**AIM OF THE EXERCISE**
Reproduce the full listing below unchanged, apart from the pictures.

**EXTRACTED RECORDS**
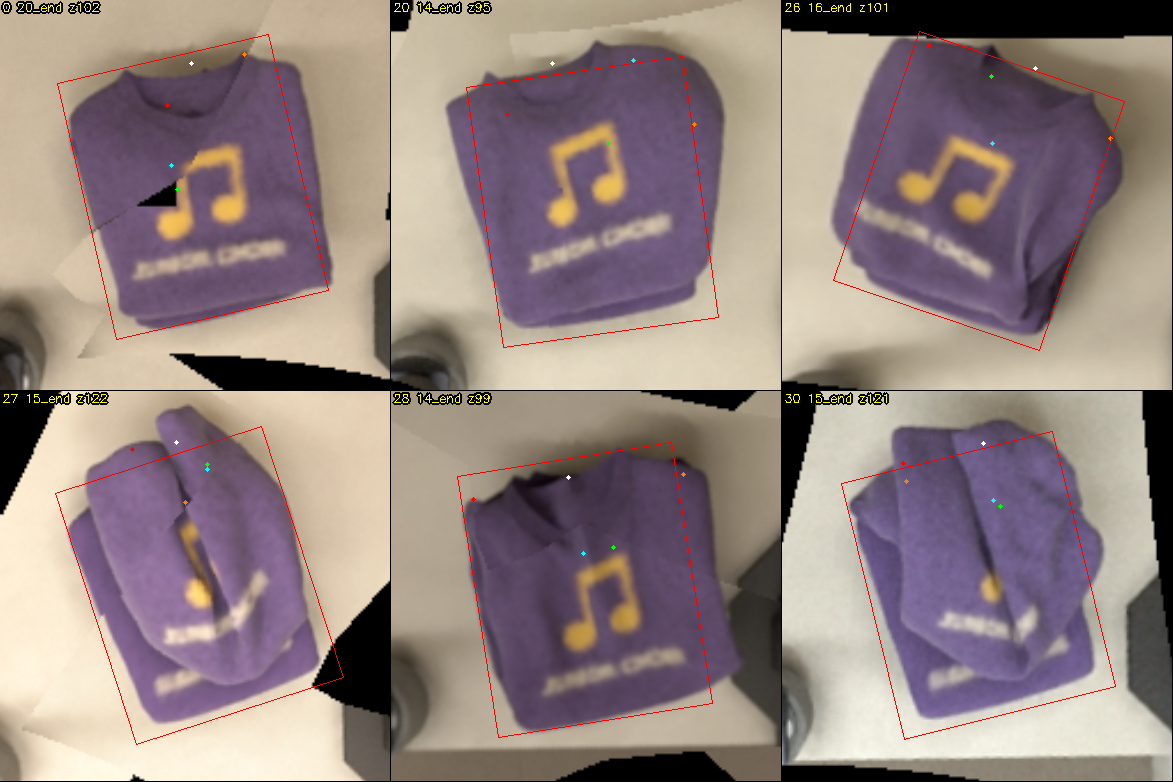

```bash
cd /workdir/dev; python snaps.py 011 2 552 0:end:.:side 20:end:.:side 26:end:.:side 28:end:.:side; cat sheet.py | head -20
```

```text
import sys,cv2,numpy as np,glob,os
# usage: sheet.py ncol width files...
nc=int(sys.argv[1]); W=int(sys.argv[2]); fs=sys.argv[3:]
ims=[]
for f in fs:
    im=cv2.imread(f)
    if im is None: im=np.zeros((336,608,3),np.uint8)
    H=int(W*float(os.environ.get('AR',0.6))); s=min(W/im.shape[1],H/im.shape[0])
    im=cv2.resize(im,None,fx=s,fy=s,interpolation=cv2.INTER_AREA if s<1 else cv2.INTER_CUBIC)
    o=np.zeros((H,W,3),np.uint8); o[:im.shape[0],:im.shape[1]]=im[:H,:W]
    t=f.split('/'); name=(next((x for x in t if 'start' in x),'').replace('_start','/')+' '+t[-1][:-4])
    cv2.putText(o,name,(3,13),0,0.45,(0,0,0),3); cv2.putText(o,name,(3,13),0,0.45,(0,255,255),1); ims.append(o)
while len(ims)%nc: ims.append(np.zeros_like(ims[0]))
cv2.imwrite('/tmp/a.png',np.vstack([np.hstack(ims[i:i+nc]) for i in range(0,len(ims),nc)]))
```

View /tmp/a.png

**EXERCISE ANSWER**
```bash
cd /workdir/dev; python snaps.py 011 2 552 0:end:.:side 20:end:.:side 26:end:.:side 28:end:.:side; cat sheet.py | head -20
```

```text
import sys,cv2,numpy as np,glob,os
# usage: sheet.py ncol width files...
nc=int(sys.argv[1]); W=int(sys.argv[2]); fs=sys.argv[3:]
ims=[]
for f in fs:
    im=cv2.imread(f)
    if im is None: im=np.zeros((336,608,3),np.uint8)
    H=int(W*float(os.environ.get('AR',0.6))); s=min(W/im.shape[1],H/im.shape[0])
    im=cv2.resize(im,None,fx=s,fy=s,interpolation=cv2.INTER_AREA if s<1 else cv2.INTER_CUBIC)
    o=np.zeros((H,W,3),np.uint8); o[:im.shape[0],:im.shape[1]]=im[:H,:W]
    t=f.split('/'); name=(next((x for x in t if 'start' in x),'').replace('_start','/')+' '+t[-1][:-4])
    cv2.putText(o,name,(3,13),0,0.45,(0,0,0),3); cv2.putText(o,name,(3,13),0,0.45,(0,255,255),1); ims.append(o)
while len(ims)%nc: ims.append(np.zeros_like(ims[0]))
cv2.imwrite('/tmp/a.png',np.vstack([np.hstack(ims[i:i+nc]) for i in range(0,len(ims),nc)]))
```

View /tmp/a.png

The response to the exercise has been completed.